In May, 1767, when this sharer of humble fortune lay down to rest, the Stamp Act had been repealed but fourteen months. The eyes of the world were upon Pitt and Burke and Townshend—and Franklin whose memorable examination before the House of Commons was then circulating as a news pamphlet. The social gossip of the day—as Lady Sarah Lennox’s wit recounts—had no more recognition of the villagers than George the Fourth.

But American sinews and muscles such as these hidden on the Litchfield Hills were growing in daily strength by helpful, human exercise, and their “well-lined braine” was reasoning upon the Declaratory Act that “Parliament had power to bind the colonies in all cases whatsoever.”

Another stone a few paces away has quite another story:

“Here lies the body of Mr.

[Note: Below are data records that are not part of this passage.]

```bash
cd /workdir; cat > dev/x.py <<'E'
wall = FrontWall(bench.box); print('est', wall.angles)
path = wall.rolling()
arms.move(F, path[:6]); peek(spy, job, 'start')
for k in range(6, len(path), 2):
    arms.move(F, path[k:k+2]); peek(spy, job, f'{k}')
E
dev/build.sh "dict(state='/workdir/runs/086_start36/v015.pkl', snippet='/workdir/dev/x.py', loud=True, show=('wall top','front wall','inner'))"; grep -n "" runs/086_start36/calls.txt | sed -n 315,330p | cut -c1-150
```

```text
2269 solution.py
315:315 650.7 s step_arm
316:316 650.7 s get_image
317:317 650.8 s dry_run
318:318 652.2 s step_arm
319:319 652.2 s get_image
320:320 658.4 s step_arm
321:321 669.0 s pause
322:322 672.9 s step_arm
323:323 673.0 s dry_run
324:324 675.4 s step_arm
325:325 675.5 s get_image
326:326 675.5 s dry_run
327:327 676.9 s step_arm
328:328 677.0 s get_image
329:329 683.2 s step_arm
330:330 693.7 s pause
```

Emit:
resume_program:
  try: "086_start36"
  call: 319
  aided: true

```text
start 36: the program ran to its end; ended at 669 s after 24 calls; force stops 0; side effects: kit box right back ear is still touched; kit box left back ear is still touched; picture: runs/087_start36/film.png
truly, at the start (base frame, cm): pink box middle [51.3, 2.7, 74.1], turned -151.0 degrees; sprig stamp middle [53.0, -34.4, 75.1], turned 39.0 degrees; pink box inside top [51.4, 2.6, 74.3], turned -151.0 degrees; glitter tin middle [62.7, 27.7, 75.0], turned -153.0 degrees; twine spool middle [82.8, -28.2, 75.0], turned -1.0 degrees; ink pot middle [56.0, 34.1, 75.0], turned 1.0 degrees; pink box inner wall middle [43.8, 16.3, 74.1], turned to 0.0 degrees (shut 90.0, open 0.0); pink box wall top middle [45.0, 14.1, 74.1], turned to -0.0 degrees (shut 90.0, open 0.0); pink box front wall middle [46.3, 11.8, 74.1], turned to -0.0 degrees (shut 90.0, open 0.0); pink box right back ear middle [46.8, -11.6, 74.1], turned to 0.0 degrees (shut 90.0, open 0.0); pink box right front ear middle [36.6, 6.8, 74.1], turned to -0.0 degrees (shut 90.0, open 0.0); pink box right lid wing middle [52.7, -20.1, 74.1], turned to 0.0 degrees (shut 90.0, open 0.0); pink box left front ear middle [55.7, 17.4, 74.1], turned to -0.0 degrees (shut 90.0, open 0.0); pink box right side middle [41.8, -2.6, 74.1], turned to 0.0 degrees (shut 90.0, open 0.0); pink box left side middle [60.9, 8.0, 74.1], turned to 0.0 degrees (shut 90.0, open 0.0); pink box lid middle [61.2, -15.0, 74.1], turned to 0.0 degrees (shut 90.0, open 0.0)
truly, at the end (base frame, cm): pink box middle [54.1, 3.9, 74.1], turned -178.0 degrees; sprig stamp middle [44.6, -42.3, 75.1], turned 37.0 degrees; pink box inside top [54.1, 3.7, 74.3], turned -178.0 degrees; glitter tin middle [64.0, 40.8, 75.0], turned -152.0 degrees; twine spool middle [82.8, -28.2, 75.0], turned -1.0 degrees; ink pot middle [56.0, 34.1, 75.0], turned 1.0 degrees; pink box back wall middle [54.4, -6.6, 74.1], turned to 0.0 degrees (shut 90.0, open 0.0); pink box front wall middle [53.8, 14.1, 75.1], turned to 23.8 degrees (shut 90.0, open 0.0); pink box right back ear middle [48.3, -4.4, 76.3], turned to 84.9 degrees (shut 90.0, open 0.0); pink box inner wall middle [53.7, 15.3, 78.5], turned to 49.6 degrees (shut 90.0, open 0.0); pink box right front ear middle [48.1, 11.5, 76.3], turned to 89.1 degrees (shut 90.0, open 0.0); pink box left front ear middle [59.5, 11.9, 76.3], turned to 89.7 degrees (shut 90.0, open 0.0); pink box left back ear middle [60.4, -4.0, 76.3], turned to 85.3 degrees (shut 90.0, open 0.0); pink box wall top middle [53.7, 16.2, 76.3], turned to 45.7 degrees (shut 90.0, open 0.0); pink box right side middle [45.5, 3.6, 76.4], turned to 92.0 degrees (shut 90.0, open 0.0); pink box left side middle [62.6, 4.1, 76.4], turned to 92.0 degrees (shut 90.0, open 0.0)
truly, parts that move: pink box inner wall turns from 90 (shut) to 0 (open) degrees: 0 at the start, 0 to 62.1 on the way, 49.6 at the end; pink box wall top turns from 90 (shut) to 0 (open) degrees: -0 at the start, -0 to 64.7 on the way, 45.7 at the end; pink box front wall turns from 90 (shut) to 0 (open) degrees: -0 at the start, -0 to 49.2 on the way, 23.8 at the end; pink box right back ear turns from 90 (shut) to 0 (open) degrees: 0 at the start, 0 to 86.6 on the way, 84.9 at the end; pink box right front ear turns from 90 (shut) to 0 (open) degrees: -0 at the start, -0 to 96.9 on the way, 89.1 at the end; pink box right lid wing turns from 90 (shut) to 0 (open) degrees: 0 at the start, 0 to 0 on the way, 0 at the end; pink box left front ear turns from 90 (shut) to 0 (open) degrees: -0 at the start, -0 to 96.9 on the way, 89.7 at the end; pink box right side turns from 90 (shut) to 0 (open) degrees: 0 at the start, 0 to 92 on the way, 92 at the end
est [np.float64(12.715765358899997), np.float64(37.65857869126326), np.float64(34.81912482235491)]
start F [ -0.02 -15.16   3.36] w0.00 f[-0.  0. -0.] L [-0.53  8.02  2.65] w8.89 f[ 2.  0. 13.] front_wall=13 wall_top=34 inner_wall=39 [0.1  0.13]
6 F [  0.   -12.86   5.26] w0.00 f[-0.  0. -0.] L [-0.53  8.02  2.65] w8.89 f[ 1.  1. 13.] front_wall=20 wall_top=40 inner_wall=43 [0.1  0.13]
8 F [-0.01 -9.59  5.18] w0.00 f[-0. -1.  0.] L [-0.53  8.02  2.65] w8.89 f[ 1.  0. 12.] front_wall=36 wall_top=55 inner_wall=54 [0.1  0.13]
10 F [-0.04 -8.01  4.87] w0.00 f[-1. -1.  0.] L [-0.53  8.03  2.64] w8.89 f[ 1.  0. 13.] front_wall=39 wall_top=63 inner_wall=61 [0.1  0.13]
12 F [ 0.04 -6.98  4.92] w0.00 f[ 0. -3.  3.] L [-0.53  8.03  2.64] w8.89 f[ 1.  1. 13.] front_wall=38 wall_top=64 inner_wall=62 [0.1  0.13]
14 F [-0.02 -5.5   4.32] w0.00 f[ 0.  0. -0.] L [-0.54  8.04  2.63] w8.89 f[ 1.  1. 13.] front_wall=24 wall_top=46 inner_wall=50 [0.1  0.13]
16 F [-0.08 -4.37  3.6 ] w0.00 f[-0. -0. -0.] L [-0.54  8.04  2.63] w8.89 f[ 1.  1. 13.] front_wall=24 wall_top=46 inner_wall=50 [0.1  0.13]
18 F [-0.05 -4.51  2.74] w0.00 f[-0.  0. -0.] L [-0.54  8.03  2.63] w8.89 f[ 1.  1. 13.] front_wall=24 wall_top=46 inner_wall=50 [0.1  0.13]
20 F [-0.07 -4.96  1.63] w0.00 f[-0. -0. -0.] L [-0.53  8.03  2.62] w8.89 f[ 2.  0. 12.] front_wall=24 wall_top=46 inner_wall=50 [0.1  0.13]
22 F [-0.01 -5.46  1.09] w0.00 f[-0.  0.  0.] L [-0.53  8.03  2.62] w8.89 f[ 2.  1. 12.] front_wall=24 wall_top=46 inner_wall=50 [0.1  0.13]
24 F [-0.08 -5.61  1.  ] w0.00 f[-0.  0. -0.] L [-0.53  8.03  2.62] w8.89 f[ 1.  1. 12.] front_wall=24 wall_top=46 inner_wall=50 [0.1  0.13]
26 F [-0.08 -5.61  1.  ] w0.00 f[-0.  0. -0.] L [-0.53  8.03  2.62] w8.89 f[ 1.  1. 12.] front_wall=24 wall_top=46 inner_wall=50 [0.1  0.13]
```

Stephen Kelsey, who

died April 2, 1745, in ye 71 year of his age

as you are so was we

as we are you must be”

The peculiarities of this inscription were doubtless the stone-cutter’s; and peradventure it was in the following way that the rhymes—already centuries old in 1745 when Stephen Kelsey died—came to be upon his headstone.

The carver of the memorial was undeniably a neighbor and fellow-husbandman to the children of Mr. Stephen Kelsey. Money-earning opportunities were narrow and silver hard to come by in the pioneering of the Litchfield Hills, and only after scrupulous saving had the Kelsey family the cost of the headstone at last in hand. It was then that they met to consider an epitaph.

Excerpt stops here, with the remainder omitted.